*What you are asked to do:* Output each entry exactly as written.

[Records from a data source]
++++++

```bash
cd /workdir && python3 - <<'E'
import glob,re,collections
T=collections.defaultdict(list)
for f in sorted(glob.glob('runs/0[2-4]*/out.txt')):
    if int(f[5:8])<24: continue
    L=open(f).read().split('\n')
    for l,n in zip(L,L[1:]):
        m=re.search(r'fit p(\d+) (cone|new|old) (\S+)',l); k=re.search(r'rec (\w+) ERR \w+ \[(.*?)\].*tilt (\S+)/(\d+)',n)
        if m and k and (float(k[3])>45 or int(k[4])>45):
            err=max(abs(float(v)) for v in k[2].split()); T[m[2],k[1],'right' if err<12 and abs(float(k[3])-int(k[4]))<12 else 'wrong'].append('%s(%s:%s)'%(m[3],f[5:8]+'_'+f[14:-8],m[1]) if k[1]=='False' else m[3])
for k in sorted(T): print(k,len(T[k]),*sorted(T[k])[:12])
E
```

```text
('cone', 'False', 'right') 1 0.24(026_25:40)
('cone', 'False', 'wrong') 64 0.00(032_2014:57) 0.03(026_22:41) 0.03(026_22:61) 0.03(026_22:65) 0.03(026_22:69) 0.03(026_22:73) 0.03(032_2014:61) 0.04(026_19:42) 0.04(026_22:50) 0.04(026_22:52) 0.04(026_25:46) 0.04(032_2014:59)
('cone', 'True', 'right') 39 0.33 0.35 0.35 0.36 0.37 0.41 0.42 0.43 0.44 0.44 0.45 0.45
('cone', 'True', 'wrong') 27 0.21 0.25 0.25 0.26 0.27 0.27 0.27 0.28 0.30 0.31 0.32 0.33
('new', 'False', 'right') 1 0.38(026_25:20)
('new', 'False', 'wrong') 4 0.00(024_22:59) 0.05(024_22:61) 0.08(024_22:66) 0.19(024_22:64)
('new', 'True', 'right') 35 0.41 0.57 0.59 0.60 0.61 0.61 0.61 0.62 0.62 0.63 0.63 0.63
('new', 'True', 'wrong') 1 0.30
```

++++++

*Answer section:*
```bash
cd /workdir && python3 - <<'E'
import glob,re,collections
T=collections.defaultdict(list)
for f in sorted(glob.glob('runs/0[2-4]*/out.txt')):
    if int(f[5:8])<24: continue
    L=open(f).read().split('\n')
    for l,n in zip(L,L[1:]):
        m=re.search(r'fit p(\d+) (cone|new|old) (\S+)',l); k=re.search(r'rec (\w+) ERR \w+ \[(.*?)\].*tilt (\S+)/(\d+)',n)
        if m and k and (float(k[3])>45 or int(k[4])>45):
            err=max(abs(float(v)) for v in k[2].split()); T[m[2],k[1],'right' if err<12 and abs(float(k[3])-int(k[4]))<12 else 'wrong'].append('%s(%s:%s)'%(m[3],f[5:8]+'_'+f[14:-8],m[1]) if k[1]=='False' else m[3])
for k in sorted(T): print(k,len(T[k]),*sorted(T[k])[:12])
E
```

```text
('cone', 'False', 'right') 1 0.24(026_25:40)
('cone', 'False', 'wrong') 64 0.00(032_2014:57) 0.03(026_22:41) 0.03(026_22:61) 0.03(026_22:65) 0.03(026_22:69) 0.03(026_22:73) 0.03(032_2014:61) 0.04(026_19:42) 0.04(026_22:50) 0.04(026_22:52) 0.04(026_25:46) 0.04(032_2014:59)
('cone', 'True', 'right') 39 0.33 0.35 0.35 0.36 0.37 0.41 0.42 0.43 0.44 0.44 0.45 0.45
('cone', 'True', 'wrong') 27 0.21 0.25 0.25 0.26 0.27 0.27 0.27 0.28 0.30 0.31 0.32 0.33
('new', 'False', 'right') 1 0.38(026_25:20)
('new', 'False', 'wrong') 4 0.00(024_22:59) 0.05(024_22:61) 0.08(024_22:66) 0.19(024_22:64)
('new', 'True', 'right') 35 0.41 0.57 0.59 0.60 0.61 0.61 0.61 0.62 0.62 0.63 0.63 0.63
('new', 'True', 'wrong') 1 0.30
```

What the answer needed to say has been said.